What Would the World Look Like if Economists Were in Charge? (Ep. 3)
Pretend for a moment that our highest elected officials, instead of acting like the lawyers that they are, were replaced by economists. You’ll hear from the economists Steve Levitt and Russ Roberts, former Estonian prime minister Mart Laar, and from a grandson of Milton Friedman about this supposedly rosy future.
We’ve just released the third episode of our Freakonomics Radio podcast (here at iTunes; RSS feed here; listen to the transcript; or listen live via the box at right), and this one strikes close to the heart of many readers. It asks a simple speculative question: What would the world look like if economists were in charge?
You’ll hear a bit from Steve Levitt about the economist’s worldview in general, and how it differs from the politician’s. You’ll also hear from the very insightful Russ Roberts, a professor of economics at George Mason University who also blogs, has a podcast of his own, writes books, and produces rap videos. Here’s a cut of Roberts’s interview:
Finja por un momento que nuestros más altos funcionarios electos, en lugar de actuar como los abogados que son, fueron reemplazados por economistas. Usted escuchará de los economistas Steve Levitt y Russ Roberts, el ex primer ministro estonio Mart Laar, y de un nieto de Milton Friedman sobre este futuro supuestamente prometedor.
Acabamos de lanzar el tercer episodio de nuestro podcast Freakonomics Radio (aquí en iTunes; fuente RSS aquí; escuche la transcripción; o escuche en vivo a través del cuadro de la derecha), y este llega al corazón de muchos lectores. Hace una simple pregunta especulativa: ¿Cómo sería el mundo si los economistas estuvieran a cargo?
Escuchará un poco de Steve Levitt sobre la visión del mundo del economista en general, y cómo difiere de la del político. También escuchará al muy perspicaz Russ Roberts, profesor de economía de la Universidad George Mason que también escribe en su blog, tiene un podcast propio, escribe libros y produce videos de rap. Aquí hay un corte de la entrevista de Roberts:
Finja por un momento que nuestros más altos funcionarios electos, en lugar de actuar como los abogados que son, fueron reemplazados por economistas. Usted escuchará de los economistas Steve Levitt y Russ Roberts, el ex primer ministro estonio Mart Laar, y de un nieto de Milton Friedman sobre este futuro supuestamente prometedor.

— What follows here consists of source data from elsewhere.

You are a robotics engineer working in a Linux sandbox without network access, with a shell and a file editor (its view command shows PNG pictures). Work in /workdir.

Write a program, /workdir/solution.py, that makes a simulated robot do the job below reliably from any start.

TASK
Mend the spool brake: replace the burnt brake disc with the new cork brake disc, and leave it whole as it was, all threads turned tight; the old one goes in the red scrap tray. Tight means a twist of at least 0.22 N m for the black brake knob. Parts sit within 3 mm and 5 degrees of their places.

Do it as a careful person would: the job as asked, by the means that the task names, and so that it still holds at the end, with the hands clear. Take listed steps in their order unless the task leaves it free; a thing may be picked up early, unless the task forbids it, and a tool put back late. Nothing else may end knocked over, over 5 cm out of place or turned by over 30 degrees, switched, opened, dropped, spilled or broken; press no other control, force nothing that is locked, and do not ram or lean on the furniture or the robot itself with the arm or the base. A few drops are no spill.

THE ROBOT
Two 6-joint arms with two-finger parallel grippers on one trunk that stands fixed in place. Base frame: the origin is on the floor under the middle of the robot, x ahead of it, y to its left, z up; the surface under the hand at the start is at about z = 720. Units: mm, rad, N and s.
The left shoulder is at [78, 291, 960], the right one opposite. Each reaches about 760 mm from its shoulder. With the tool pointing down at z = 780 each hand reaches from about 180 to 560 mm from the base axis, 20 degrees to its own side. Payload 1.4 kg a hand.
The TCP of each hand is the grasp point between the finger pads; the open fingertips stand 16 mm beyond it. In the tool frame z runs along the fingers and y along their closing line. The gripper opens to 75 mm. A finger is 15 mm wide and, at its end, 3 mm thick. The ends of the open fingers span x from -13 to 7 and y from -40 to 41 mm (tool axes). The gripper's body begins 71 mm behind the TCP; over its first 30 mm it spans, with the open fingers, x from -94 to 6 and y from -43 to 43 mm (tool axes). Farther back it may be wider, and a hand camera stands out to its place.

Acabamos de lanzar el tercer episodio de nuestro podcast Freakonomics Radio (aquí en iTunes; fuente RSS aquí; escuche la transcripción; o escuche en vivo a través del cuadro de la derecha), y este llega al corazón de muchos lectores. Hace una simple pregunta especulativa: ¿Cómo sería el mundo si los economistas estuvieran a cargo?
Escuchará un poco de Steve Levitt sobre la visión del mundo del economista en general, y cómo difiere de la del político. También escuchará al muy perspicaz Russ Roberts, profesor de economía de la Universidad George Mason que también escribe en su blog, tiene un podcast propio, escribe libros y produce videos de rap. Aquí hay un corte de la entrevista de Roberts:
SJD: Okay, let’s play a fantasy game for a minute and pretend that you, Russ Roberts, a creative and very bright economist come to Washington and are put in charge of the whole country. And unlike every other economist that’s ever gone to high office, you don’t start acting like a politician. You really act like an economist from day one. So you get there, you’re behind the desk, you’ve got a pen and paper. What are some of the first things you do as soon as you arrive?RR: I’m getting goose bumps, it’s so exciting. Well, what I would do? Let’s start with some obvious things. I would get rid of the Department of Commerce. The Department of Commerce doesn’t do anything except subsidize exports, which is just a way of saying it makes certain companies rich at the expense of the rest of us. So I don’t think the Department of Commerce does anything particularly useful, I would get rid of that. I’d get rid of the Department of Education. I don’t think that the Federal Government has any productive role to play in the school system. I’d get rid of all tariffs. I’d let people be free to buy whatever they wanted from all around the world. What else? I would get rid of the minimum wage law, which I think makes it hard for low-skilled people to find work; it makes them artificially expensive. I’d change the Federal Reserve. We spend a lot of time trying to find the right interest rate. That’s a fool’s game that has contributed to the current crisis. So I would change the Federal Reserve. I would certainly at a minimum require it to only care about price stability. Right now it cares about price stability, unemployment, the health of the stock market, Wall Street salaries, evidently. So I would get all of those things out. It’s going to be hard to do legislatively, so I would probably replace the the Fed with a Friedmanite fixed growth and money supply or just abolish it entirely and let private money emerge. I’m getting out of control here.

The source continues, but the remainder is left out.